Rolf and I had another early start Tuesday morning to make it to UCLA for a 9am appointment with Rudy’s pulmonologist Dr. Pornchai Tirakitsoontorn. We were eager to talk with him and hear his thoughts about Rudy’s heart cath results. Like us, he is surprised by the lack of pulmonary progress which doesn’t leave him feeling very positive. The fact that there hasn’t been any change since January’s cath is not a good sign in his opinion. The lungs can regenerate and see rapid growth in the first two years of life…regeneration can happen up to age nine but at a much slower rate. He is not, however, without hope. He said he had patients in the past who, at age 3 or 4, all of a sudden saw pulmonary growth so he is not giving up hope for potential improvement for Rudy but there isn’t anything we can do to promote that growth. There isn’t a drug he isn’t already on or a lung treatment that will improve the issues of O2 sats and pulmonary pressures.
Since the Glenn is not an option at this time, he is recommending decannulation and would like to start the process of setting up a sleep study at either Chilren’s L.A. or Orange County to make sure Rudy can breathe without the trach overnight before we begin weaning him. Rudy’s ENT, Dr. Shapiro, will also need to weigh in and let us know if the scar tissue in his airway needs to be removed before or after the sleep study. Either way, it will need to be removed before we can wean him so his will be a slow process of decannulation.
After our appointment with Dr. Pornchai, we met with Dr. Rick over coffee (and a diet coke!). He reviewed the cath results and talked with Dr. Dan so he was up to date on the latest. As always, we appreciated his time and found it comforting to talk through the “big picture” with him. He couldn’t offer us any new alternatives or a “plan B” but he was reassuring. At one point I asked him “What do we do, Dr. Rick?” and his reply was “just what you’ve been doing!”. Rudy’s heart surgeon, Dr. Brian, met up with us in the hallway and confirmed that there is nothing surgically he can do for Rudy at this point but that he could put in another shunt if need be. So, we didn’t get news of options for Rudy but we were comforted to touch base with key members of his team. We just kept asking the same questions to everyone hoping someone would give us a different answer…but everyone is in agreement.
I met with Rudy’s SB Endocrinologist today and updated him. At one point he said to me sympathetically…”The heart surgery is no longer an option (That’s right) and you understand what this means (Yes, I do) Well, you are doing remarkably well. Rudy is strong and you continue with his palliative care”. When we talk about keeping it all in perspective, I think this is key to remember because nothing has really changed in Rudy’s condition or care. His treatment plan was never “curative care” – his has always been “palliative” (Medical or comfort care that reduces the severity of a disease or slows its progress rather than providing a cure). I guess “palliative” feels alot more secure and less threatening when there’s a plan in place (i.e. The Glenn procedure) but our goal with or without a plan remains the same…just like Dr. Rick said! We do all we can to keep him healthy, comfortable and happy. And whether we are waiting for that “touch of God” pulmonary healing, new medical advancements or letting go, the reality is God is in control of it all and we’re all in His hands.
When we left yesterday, Dr. Rick walked us to the elevator, gave me a big hug and told me not to worry about Rudy…just love all the kids. It struck me as we were driving home just how good his advice is. When you are stripped of a plan of action, it’s real easy to get caught up in the disappointment and obsess over the lack of a plan…we need to resist this temptation and live life in the moment…loving our kids and believing wholeheartedly that we will navigate through this no matter what. Rolf and I both feel we need to face the harsh reality but do so with deep hope. Whatever will be WILL BE and we have no less control over what is to come than we did yesterday. My mind is adjusting but my heart is slow to follow…our hearts are breaking.

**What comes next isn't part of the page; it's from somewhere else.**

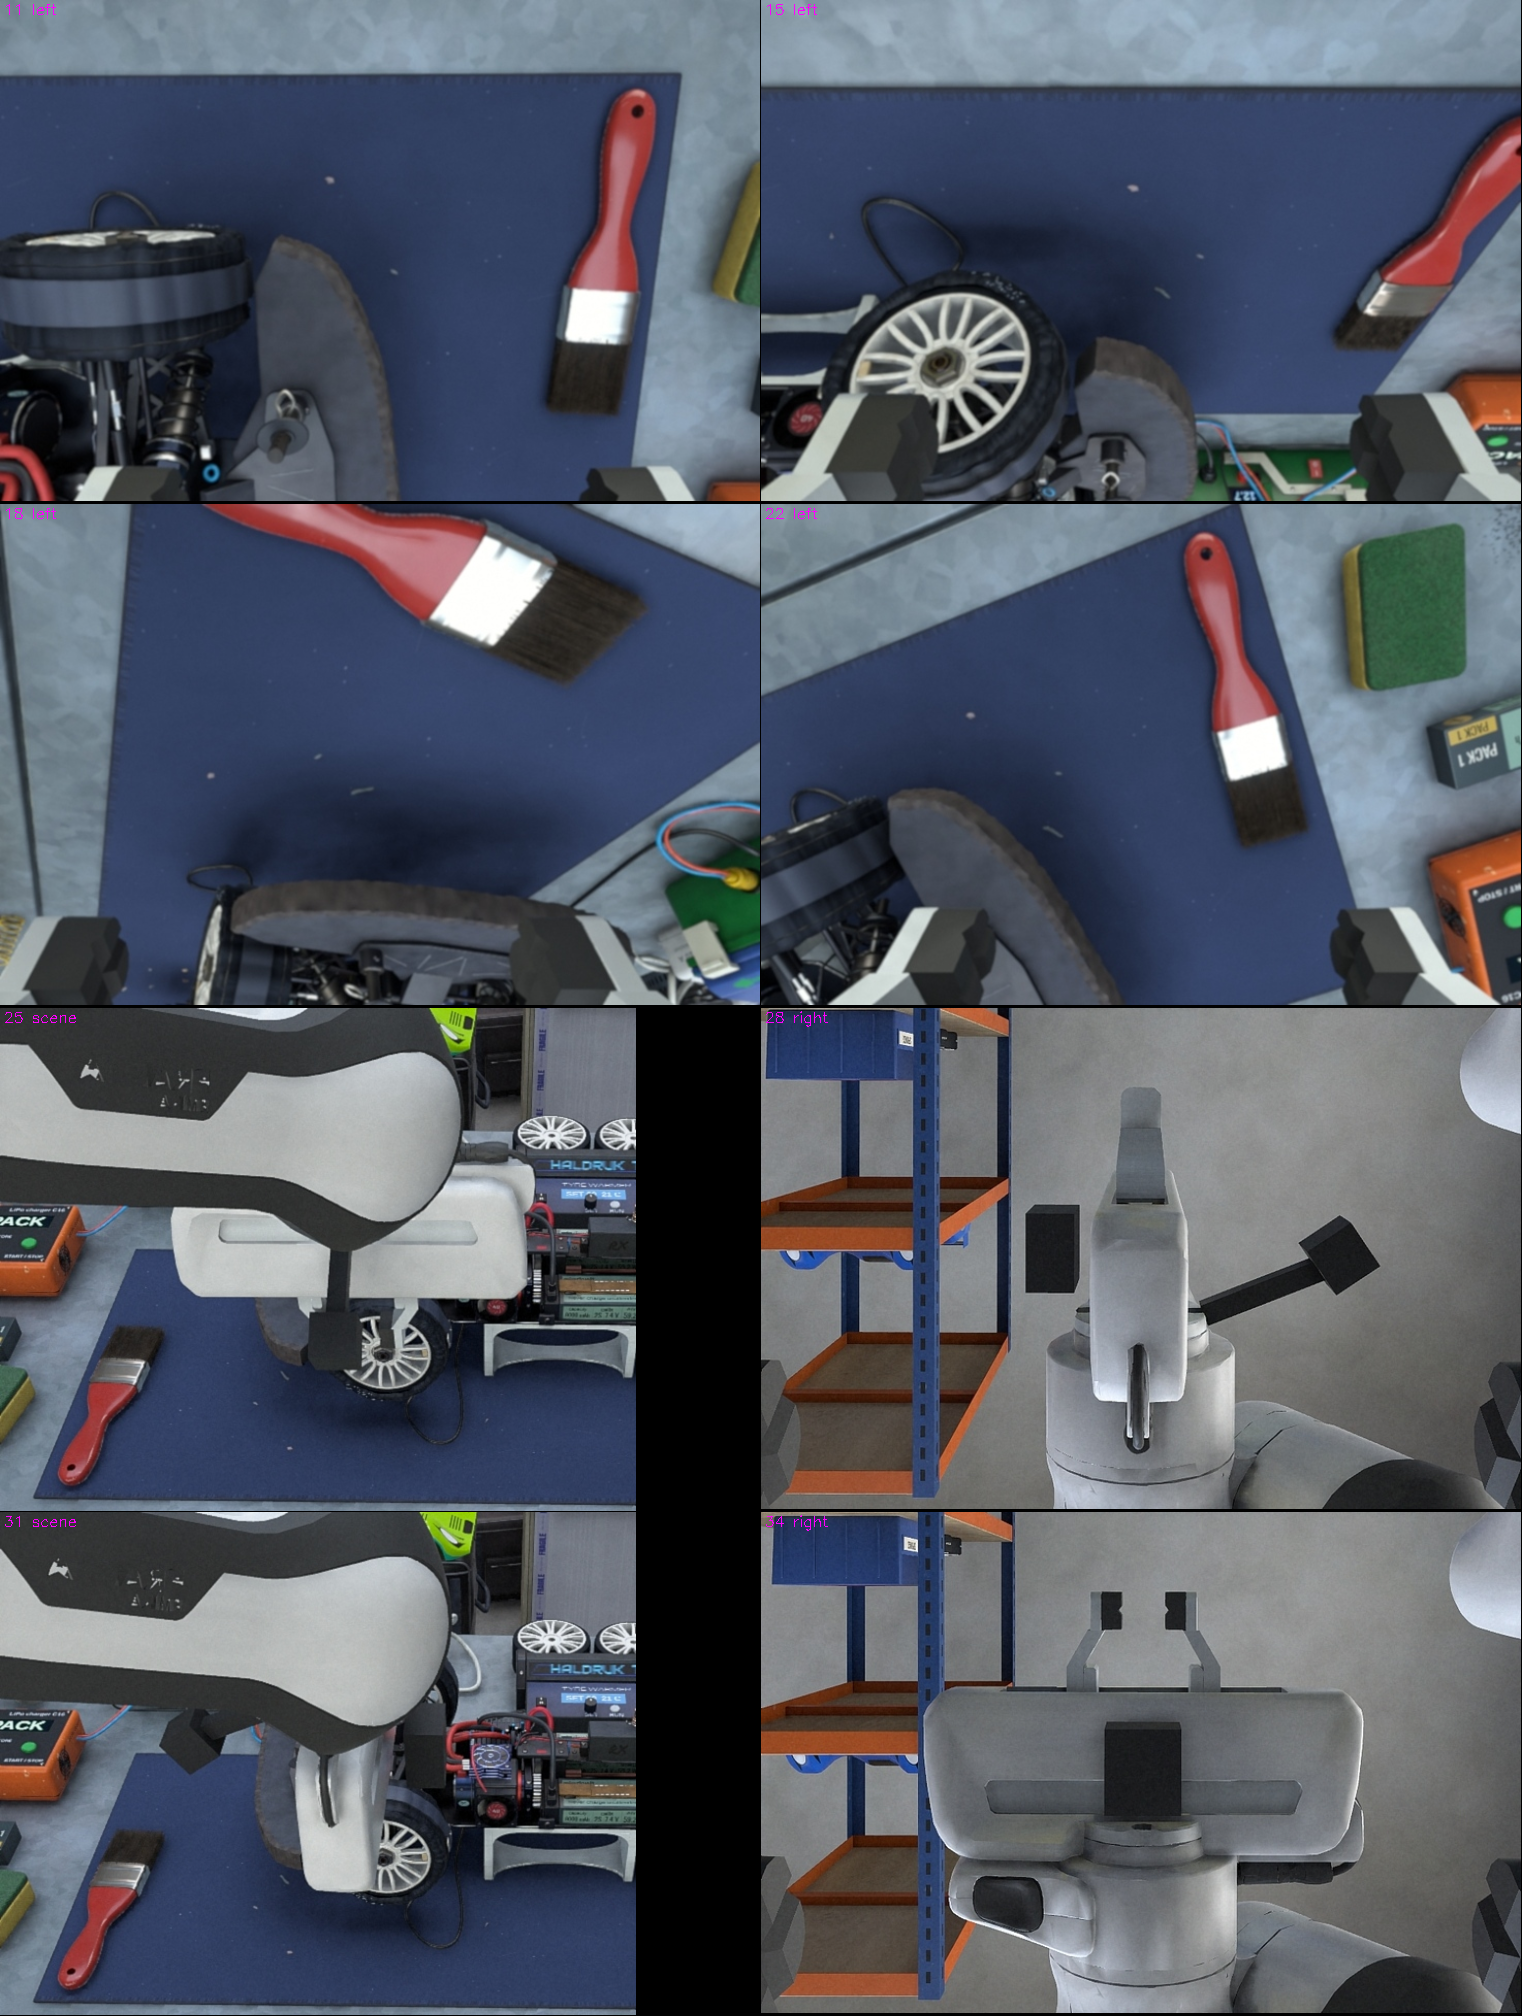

To add to the drama this week, Rudy has discovered how to pull off his oxygen mask and freely demonstrated this new skill throughout the day yesterday!! A little frustrating since we’re dealing with a two-year-old who suddenly has an ornery streak!! We certainly don’t need him sabotaging his own treatment at this point. It was a little frightening to wake up this morning and find he pulled the mask off during the night…we’re not sure how long he was without oxygen but he seemed ok today. When we wean him off the trach, he’ll need to get his oxygen through a nasal cannula…yeah, that will go over real well!!! Ok experienced heart moms…HELP! The crazy boy has and always will keep us on our toes…thank you for your continued prayers. Your prayer support is essential to us and we are grateful!!!